Também é consenso de que apenas Jair Bolsonaro pode decidir apoiar Tarcísio desde já, ou se manterá virtualmente seu nome na corrida presidencial — mesmo condenado e sem direitos políticos. Na percepção desses caciques partidários, a bênção do ex-presidente ao governador tem o potencial de viabilizar toda essa movimentação partidária, criando um amplo bloco de oposição.

Só Bolsonaro também tem o poder de apaziguar a relação de Eduardo com Tarcísio e a turma do Centrão. No fim de semana, o filho 02 voltou a falar em candidatura própria na ausência do pai, levando Ciro Nogueira a reagir e entrando em confronto com Paulo Figueiredo. O entrevero alimentou manchetes depois desmentidas por Flávio Bolsonaro, que atua como bombeiro entre o irmão, Tarcísio e a turma do Centrão.

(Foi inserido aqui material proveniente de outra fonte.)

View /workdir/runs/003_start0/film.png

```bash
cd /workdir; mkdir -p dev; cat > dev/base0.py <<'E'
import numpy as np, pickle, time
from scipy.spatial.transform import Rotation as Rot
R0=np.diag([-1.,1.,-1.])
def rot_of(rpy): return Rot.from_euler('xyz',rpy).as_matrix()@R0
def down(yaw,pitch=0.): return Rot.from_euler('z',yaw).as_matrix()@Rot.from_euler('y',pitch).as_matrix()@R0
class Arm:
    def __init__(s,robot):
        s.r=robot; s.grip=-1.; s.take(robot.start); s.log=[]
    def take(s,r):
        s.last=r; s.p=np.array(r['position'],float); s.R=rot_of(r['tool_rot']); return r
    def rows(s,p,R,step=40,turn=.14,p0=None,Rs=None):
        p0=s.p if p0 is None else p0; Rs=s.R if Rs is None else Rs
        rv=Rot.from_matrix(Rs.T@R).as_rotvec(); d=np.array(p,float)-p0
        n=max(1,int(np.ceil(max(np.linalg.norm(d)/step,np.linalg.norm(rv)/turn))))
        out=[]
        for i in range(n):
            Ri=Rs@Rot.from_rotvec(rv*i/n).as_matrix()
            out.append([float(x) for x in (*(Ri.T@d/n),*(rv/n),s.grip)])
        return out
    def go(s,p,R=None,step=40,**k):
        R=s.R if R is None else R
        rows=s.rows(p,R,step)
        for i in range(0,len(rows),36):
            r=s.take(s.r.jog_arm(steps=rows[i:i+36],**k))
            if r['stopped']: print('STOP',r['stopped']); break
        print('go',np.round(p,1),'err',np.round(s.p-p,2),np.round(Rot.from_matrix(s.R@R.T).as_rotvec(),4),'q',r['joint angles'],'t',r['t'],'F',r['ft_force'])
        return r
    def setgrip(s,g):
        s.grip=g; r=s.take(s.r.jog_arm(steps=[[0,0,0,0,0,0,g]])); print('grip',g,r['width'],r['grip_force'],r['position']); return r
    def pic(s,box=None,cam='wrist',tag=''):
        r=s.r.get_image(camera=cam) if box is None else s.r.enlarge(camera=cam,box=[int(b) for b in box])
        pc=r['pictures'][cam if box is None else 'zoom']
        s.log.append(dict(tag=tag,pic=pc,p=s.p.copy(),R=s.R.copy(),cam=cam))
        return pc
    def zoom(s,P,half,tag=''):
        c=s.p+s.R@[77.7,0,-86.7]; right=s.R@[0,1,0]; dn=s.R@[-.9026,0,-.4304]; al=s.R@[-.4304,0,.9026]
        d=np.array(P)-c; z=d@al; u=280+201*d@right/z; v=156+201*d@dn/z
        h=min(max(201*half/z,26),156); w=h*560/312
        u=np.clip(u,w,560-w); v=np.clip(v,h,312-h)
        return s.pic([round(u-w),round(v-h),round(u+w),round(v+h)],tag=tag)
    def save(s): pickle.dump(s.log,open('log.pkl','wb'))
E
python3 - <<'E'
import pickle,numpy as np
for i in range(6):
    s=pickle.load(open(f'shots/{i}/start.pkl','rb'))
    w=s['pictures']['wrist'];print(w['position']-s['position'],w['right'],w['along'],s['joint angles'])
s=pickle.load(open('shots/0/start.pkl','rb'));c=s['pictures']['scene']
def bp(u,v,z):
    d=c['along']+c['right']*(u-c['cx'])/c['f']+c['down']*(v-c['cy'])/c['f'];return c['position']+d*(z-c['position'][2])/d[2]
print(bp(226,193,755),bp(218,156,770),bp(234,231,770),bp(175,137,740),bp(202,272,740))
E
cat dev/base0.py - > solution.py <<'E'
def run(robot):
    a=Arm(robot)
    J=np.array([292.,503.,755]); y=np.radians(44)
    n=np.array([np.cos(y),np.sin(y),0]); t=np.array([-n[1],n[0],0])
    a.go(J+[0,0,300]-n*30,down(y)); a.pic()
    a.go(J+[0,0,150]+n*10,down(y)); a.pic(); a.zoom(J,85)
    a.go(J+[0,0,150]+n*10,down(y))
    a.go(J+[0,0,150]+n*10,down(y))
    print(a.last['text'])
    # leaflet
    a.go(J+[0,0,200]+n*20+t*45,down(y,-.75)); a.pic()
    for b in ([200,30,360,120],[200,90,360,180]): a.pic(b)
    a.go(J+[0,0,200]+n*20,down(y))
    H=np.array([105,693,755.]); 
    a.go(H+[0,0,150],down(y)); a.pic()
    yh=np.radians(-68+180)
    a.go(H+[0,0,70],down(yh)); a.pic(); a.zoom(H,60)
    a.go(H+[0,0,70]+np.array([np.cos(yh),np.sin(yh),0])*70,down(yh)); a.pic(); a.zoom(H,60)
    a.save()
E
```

Ciro diz que falta “bom senso” ao movimento apelidado de ‘Eduardismo’, que prega tolerância zero contra o sistema e articula sanções a ministros do Supremo. Sem a Magnitsky e a suspensão dos vistos de ministros, porém, a direita já não teria qualquer poder de barganha na pauta da anistia. Por isso, abrir mão de que ela seja ampla, geral e irrestrita, não é uma opção.

Por outro lado, sem uma ampla articulação política dentro do Congresso, Lula tende a avançar a passos largos rumo à reeleição. Da mesma forma, sem a consolidação de palanques regionais, corre o risco de ver sua bancada reduzida à pó em 2026; tornando uma virada de jogo ainda mais difícil.